Investigações de procuradores da República em Brasília e em São Paulo já comprovaram as ligações do bingo no Brasil com criminosos do outro lado do Atlântico. Levantamentos da PF e da Divisão Investigativa Anti-Máfia da Itália mostram que o dinheiro usado para importar, instalar e distribuir as máquinas de bingo no Brasil, através de uma constelação de empresas, tem origem em negócios escusos de grupos mafiosos, como os do capo italiano Fausto Pelegrinetti, um dos maiores traficantes de droga do planeta. Levantamentos do MP apontam que existem no País perto de 30 mil máquinas caça-níqueis, gerando lucros anuais superiores a R$ 1 bilhão. Um grande negócio, qualquer que seja o ministro.
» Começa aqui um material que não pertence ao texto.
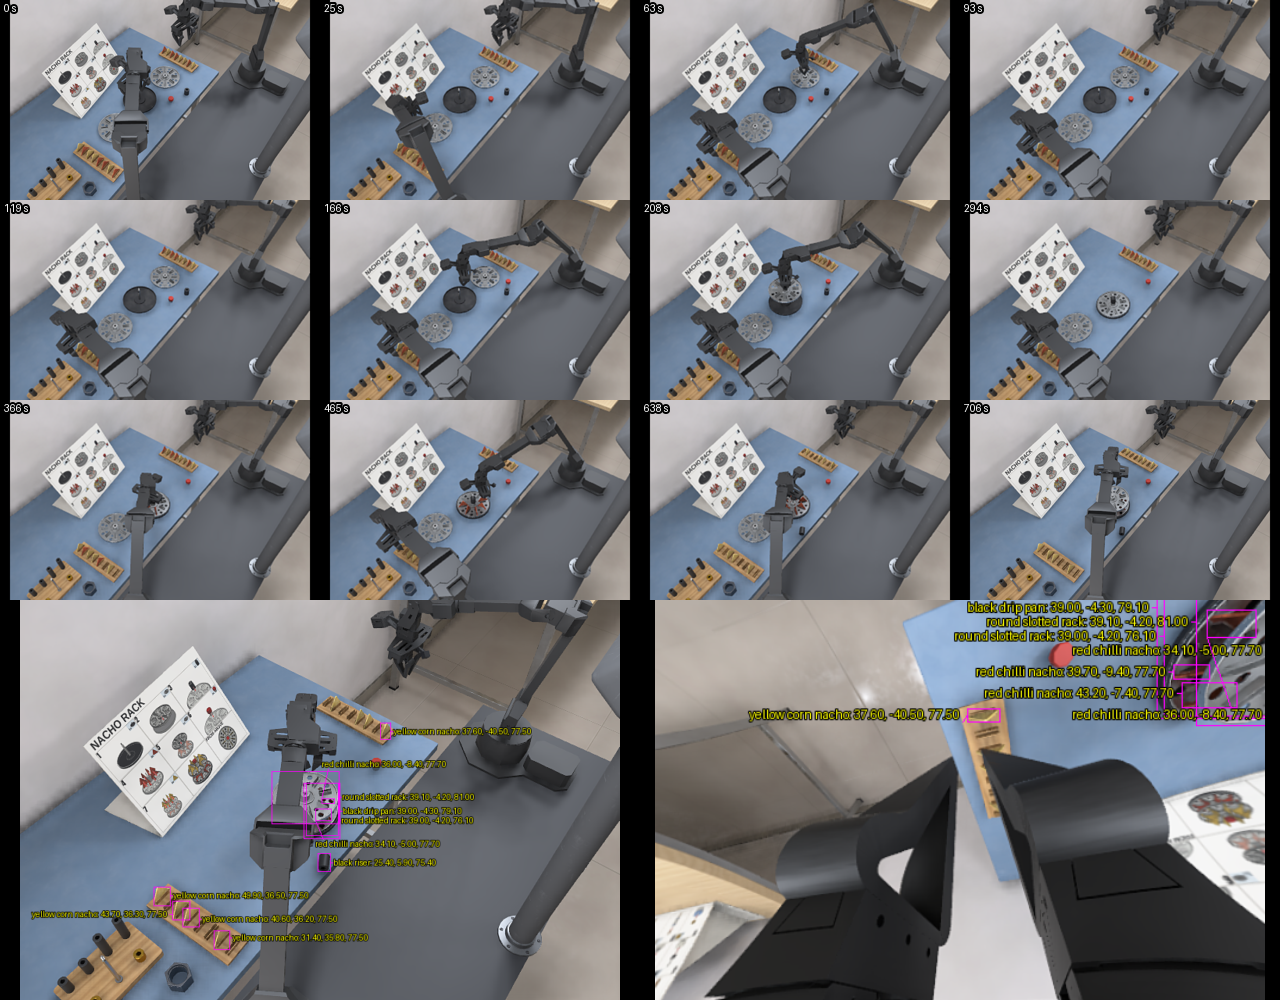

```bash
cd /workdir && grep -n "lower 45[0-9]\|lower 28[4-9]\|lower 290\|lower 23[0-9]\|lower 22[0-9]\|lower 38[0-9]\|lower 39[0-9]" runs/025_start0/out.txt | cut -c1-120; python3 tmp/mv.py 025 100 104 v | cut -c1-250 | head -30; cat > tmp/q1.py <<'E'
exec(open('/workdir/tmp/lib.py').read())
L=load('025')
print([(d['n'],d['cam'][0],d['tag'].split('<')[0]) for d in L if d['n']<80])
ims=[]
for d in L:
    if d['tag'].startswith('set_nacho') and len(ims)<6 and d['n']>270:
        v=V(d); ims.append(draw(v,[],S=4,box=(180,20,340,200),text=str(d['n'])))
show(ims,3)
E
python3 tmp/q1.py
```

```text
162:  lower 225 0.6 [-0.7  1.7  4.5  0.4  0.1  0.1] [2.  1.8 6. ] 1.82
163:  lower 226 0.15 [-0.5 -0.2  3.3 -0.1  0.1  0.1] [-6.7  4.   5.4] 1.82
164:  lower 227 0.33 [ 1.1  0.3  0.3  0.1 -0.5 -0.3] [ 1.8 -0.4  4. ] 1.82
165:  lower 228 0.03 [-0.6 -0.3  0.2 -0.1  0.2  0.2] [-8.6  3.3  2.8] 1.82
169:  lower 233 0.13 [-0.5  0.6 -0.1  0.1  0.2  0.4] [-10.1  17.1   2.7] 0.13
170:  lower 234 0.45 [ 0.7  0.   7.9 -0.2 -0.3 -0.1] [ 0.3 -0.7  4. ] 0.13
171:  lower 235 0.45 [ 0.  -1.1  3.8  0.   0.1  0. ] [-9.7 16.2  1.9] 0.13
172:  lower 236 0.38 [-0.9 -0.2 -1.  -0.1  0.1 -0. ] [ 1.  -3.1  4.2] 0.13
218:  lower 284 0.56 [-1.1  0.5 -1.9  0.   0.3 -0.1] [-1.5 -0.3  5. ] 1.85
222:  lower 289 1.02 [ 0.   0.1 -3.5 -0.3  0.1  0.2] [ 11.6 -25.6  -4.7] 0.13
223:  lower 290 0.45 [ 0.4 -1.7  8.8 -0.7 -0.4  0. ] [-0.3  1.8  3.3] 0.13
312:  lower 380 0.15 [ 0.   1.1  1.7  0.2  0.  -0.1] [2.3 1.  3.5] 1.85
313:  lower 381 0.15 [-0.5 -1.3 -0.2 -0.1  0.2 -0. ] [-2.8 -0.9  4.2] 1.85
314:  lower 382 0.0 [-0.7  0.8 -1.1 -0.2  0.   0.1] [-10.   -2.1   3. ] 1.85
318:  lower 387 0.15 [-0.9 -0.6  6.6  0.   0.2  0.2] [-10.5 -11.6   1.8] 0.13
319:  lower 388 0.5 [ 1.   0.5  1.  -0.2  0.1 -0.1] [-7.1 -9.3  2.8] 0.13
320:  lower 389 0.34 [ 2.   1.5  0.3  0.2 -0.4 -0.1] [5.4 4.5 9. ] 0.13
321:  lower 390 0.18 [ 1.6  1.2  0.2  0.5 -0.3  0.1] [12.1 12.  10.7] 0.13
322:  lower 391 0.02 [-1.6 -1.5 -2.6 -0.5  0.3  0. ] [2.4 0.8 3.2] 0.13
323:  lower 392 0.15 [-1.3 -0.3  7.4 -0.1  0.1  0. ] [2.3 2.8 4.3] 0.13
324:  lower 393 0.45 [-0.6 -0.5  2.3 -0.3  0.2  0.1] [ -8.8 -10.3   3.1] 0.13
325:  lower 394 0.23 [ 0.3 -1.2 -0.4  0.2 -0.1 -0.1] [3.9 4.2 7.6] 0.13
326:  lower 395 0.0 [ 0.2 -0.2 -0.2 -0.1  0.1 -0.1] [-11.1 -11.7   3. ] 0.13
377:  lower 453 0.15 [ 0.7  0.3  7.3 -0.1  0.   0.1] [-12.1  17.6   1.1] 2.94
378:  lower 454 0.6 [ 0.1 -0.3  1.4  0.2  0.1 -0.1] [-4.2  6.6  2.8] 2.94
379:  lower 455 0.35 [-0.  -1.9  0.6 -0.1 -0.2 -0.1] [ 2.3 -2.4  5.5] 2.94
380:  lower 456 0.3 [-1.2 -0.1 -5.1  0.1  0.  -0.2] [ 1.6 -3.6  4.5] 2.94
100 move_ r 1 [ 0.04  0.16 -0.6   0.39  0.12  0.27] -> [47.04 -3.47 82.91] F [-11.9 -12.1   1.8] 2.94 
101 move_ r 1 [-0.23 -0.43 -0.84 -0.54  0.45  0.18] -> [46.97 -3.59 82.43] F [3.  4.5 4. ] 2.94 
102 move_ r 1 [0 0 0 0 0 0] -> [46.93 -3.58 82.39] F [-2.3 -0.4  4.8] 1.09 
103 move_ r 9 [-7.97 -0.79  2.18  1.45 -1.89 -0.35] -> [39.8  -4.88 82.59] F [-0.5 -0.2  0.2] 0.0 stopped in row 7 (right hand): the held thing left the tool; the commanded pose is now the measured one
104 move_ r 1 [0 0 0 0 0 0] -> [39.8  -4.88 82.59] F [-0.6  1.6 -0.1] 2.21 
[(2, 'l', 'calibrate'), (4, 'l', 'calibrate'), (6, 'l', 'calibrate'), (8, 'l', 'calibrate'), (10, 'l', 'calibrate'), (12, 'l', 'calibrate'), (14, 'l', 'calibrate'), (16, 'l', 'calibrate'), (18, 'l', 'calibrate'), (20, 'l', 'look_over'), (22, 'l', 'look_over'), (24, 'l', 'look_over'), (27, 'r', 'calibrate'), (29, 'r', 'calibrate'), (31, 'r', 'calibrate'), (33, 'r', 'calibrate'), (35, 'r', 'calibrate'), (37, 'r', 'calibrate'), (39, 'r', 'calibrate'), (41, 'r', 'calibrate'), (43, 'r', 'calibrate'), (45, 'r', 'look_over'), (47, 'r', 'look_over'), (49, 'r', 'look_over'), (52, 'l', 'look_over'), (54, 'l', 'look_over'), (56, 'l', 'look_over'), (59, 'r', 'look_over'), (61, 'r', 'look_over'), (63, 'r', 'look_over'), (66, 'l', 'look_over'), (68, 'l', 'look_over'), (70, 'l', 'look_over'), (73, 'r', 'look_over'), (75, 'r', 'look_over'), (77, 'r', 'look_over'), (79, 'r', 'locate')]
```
Greca sai do governo, mas não se livra dos processos. Na quinta-feira 27 o Ministério Público entrou na Justiça Federal com 11 ações cautelares de improbidade administrativa contra o ex-ministro. Dez delas dizem respeito a convênios assinados em dezembro do ano passado entre o Indesp e prefeituras para a construção de quadras esportivas. Os convênios apresentam todo o tipo de irregularidades, como falta de assinatura de prefeitos, inexistência de projetos e não-apresentação de planilha de custo. A Procuradoria está analisando outros 600 convênios assinados no mesmo período que totalizam um montante de R$ 64 milhões. A outra ação contra Greca aponta irregularidades na construção da nau capitânia que consumiu R$ 2,3 milhões do Ministério sem licitação e acabou se transformando num verdadeiro mico para o governo nas comemorações dos 500 anos do Descobrimento. Com toda a tecnologia deste final de milênio, a réplica da caravela de Pedro Álvares Cabral simplesmente não funcionou. Como Greca, foi a pique.